Political activists who have no association with terrorism could now find themselves monitored by authorities mandated to discover information about their friends, family, neighbours, political beliefs, use of the internet and even psychological traits.

Police and security agencies have agreed to monitor “agents” who adhere to ideologies potentially involving violence. The documents define targets for the surveillance as people involved in “extreme right/left, Islamist, nationalist, anti-globalisation” groups.

Europol, a EU law enforcement agency, has been asked to produce a list of people involved in either promoting such groups, or in trying to recruit members.

The problem with these measures is that anyone can be identified as someone with ideologies potentially involving violence. It is far too broad a category.

The UK government has also been criticised over Prevent, a programme aimed at stopping Muslims being lured into violent extremism. The initiative was branded a mass surveillance project after it was found it was being used to gather intelligence on innocent people who were not suspected of involvement in terrorism.

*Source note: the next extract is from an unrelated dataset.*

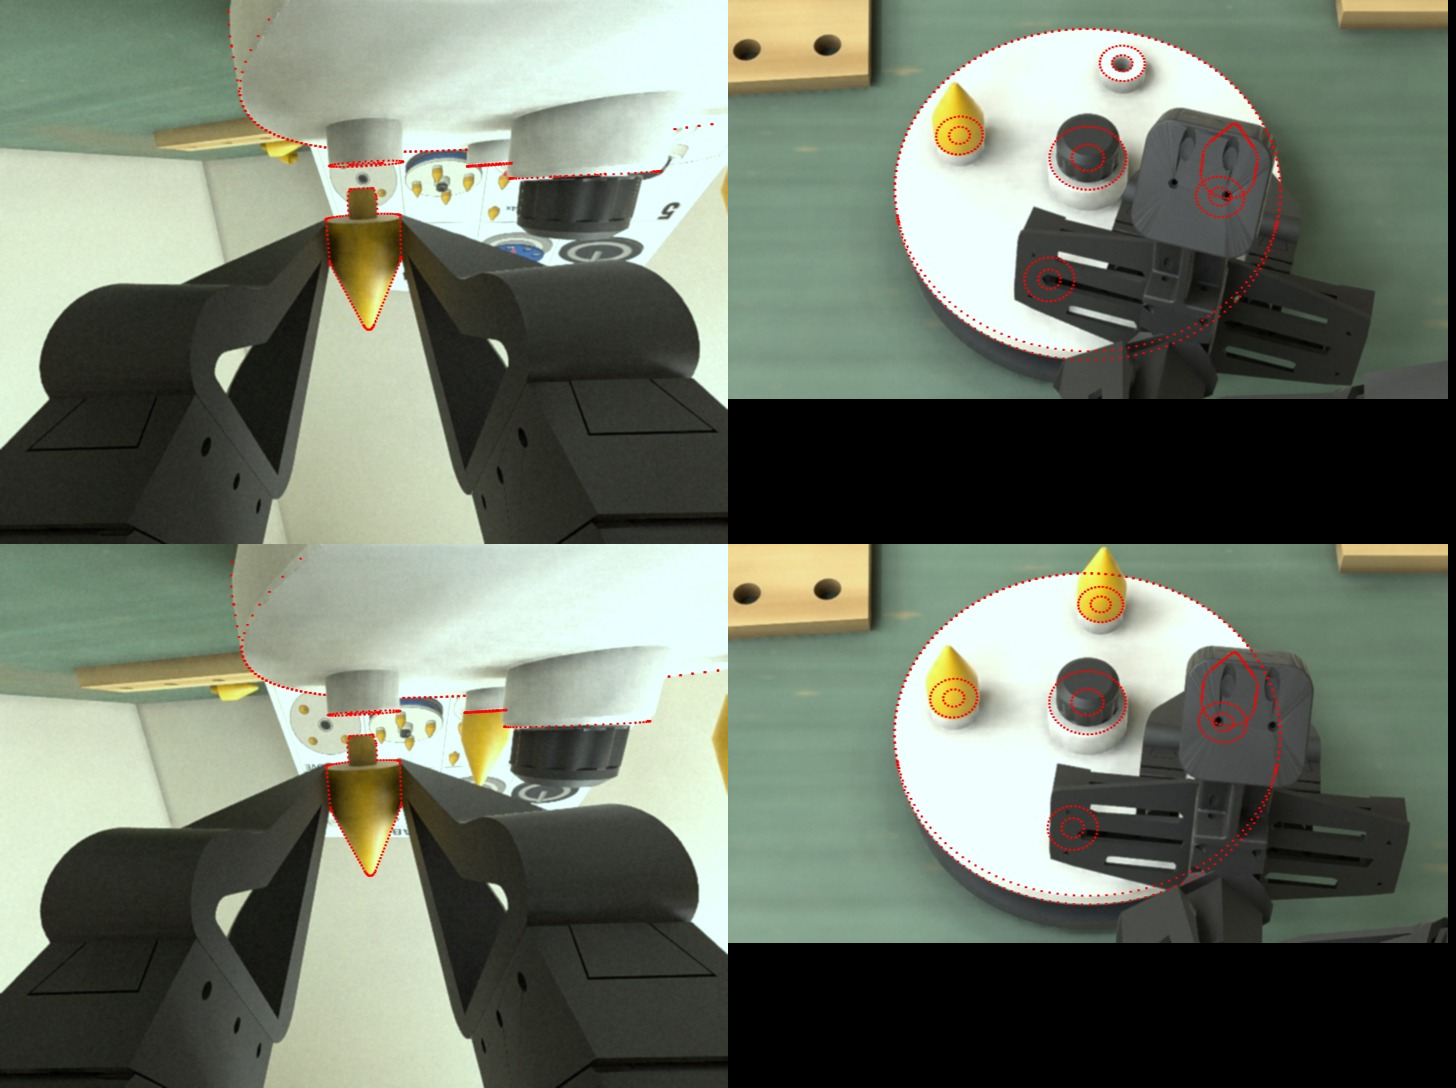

Essentially, Prevent received a lot of bad press, as it should have, and the British government is now doing the same thing just under an EU directive.

Under the new, approved, EU scheme, states have acquired a 70-question list on “agents of radicalisation” under their watch. Much of the information presumes a high-degree of intrusive monitoring, obtainable only via covert surveillance techniques, such as phone tapping.

It is assumed, for example, that law enforcement agencies will obtain information about a person’s “feelings” about a group that could be “considered as the enemy”. One section asks for information about “oral comments” made by targets, while others ask about religious knowledge, behaviour, and socio-economic status.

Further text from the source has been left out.